MU Researcher to Study Undersea Tectonic-Plate MovementsFebruary 7, 2007
Sensors placed on a mid-ocean ridge called the East Pacific Rise will capture rare data on earthquakes and volcanic activity.
COLUMBIA, MO -- Earthquakes and volcanic activity occur when the tectonic plates that make up Earth's surface move apart or converge. While this activity is relatively easy to observe on land, it's more difficult to observe under the ocean, where most of it occurs. A University of Missouri-Columbia (MU) researcher will soon undertake a study to learn more about this process by placing sensors on a mid-ocean ridge called the East Pacific Rise.

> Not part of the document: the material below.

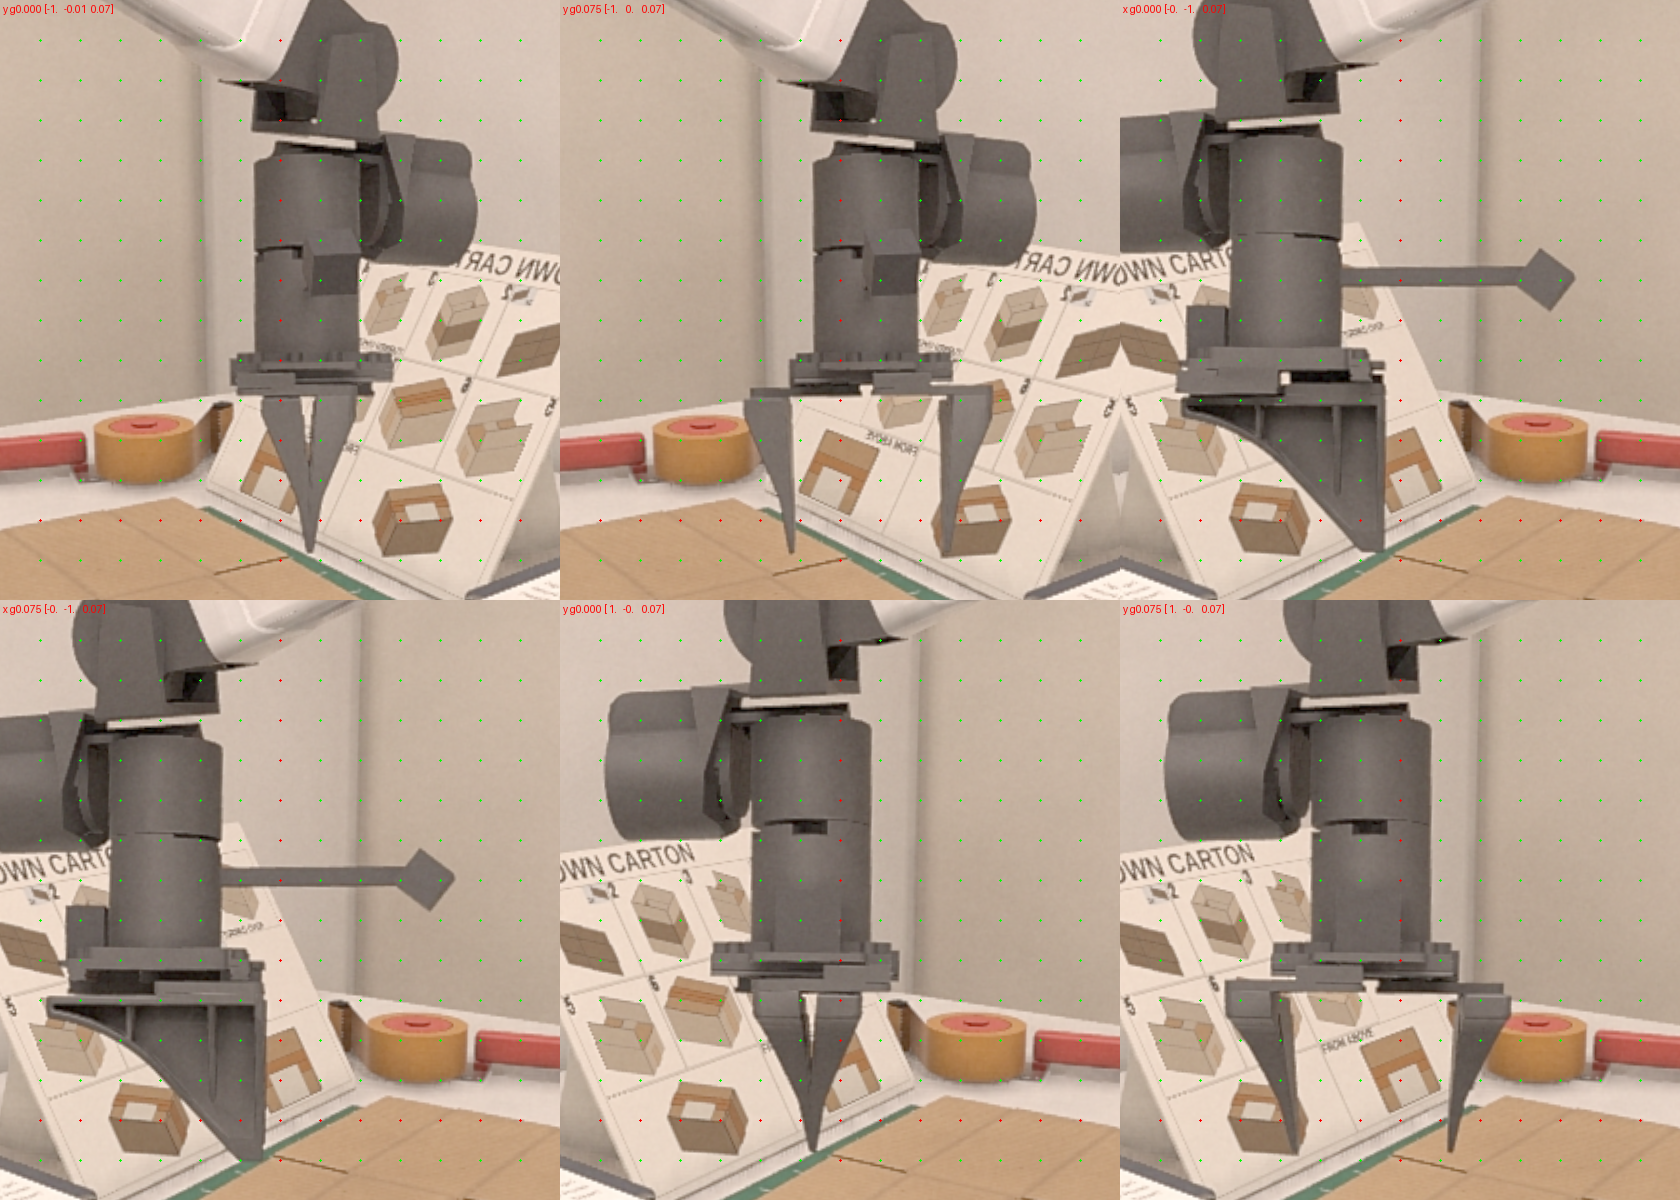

"Right now, we can only listen from land using seismometers or in the oceans using hydrophones and try to find out when there is activity in a mid-ocean ridge," said Marie-Helene Cormier, assistant professor of geological sciences in MU's College of Arts and Science. "We might not know for a few days, and then it might take at least a week to get a ship to the site. If we want to study what's happening, it's very difficult to get accurate and timely information. Our goal is to put sensors in place so that we can record activity as it is happening. When we recover our sensors, we'll be able to study what was happening during those moments."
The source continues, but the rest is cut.